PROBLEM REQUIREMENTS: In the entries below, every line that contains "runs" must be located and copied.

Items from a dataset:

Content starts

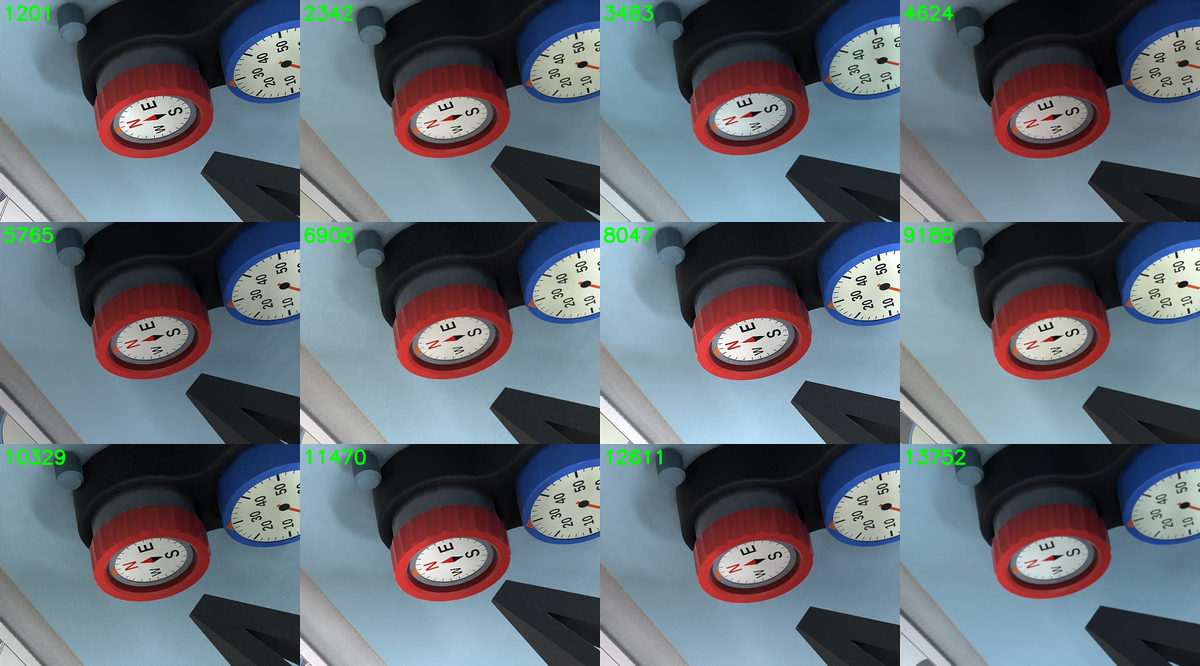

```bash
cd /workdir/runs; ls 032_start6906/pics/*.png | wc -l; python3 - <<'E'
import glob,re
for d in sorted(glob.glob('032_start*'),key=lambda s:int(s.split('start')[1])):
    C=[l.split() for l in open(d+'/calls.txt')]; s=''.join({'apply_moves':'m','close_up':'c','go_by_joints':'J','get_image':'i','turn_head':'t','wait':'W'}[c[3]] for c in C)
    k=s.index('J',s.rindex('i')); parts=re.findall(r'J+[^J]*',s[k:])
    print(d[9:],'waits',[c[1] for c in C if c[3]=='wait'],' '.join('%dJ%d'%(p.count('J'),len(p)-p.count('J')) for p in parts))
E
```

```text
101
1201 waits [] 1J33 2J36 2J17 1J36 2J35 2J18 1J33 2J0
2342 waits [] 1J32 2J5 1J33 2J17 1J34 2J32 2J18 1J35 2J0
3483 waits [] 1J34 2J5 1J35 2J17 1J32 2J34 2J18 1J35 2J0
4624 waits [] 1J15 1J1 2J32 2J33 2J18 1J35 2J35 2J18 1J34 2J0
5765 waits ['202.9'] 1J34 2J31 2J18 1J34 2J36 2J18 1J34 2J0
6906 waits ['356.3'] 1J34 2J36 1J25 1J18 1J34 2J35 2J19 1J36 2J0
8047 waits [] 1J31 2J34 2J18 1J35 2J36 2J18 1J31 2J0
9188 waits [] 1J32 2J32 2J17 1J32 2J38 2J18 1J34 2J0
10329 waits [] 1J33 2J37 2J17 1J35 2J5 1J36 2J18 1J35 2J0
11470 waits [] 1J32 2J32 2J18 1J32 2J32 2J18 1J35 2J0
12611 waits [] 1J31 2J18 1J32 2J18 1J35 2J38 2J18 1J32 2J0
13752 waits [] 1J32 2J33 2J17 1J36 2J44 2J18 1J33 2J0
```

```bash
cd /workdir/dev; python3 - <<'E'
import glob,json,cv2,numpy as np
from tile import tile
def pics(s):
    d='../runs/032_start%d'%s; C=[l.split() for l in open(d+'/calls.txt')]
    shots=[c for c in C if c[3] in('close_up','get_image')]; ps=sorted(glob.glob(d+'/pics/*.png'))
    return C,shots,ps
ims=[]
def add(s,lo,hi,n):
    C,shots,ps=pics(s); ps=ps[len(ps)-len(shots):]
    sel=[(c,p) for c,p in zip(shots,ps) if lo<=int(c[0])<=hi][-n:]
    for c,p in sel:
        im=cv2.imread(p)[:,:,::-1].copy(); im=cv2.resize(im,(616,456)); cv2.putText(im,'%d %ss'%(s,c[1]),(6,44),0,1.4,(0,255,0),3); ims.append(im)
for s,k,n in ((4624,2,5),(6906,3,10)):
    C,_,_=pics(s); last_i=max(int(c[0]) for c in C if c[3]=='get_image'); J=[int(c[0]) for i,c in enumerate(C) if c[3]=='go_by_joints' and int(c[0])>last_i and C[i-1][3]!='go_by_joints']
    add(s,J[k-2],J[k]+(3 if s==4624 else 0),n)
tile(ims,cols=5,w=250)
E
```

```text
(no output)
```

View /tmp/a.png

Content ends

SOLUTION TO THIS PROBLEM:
cd /workdir/runs; ls 032_start6906/pics/*.png | wc -l; python3 - <<'E'
    d='../runs/032_start%d'%s; C=[l.split() for l in open(d+'/calls.txt')]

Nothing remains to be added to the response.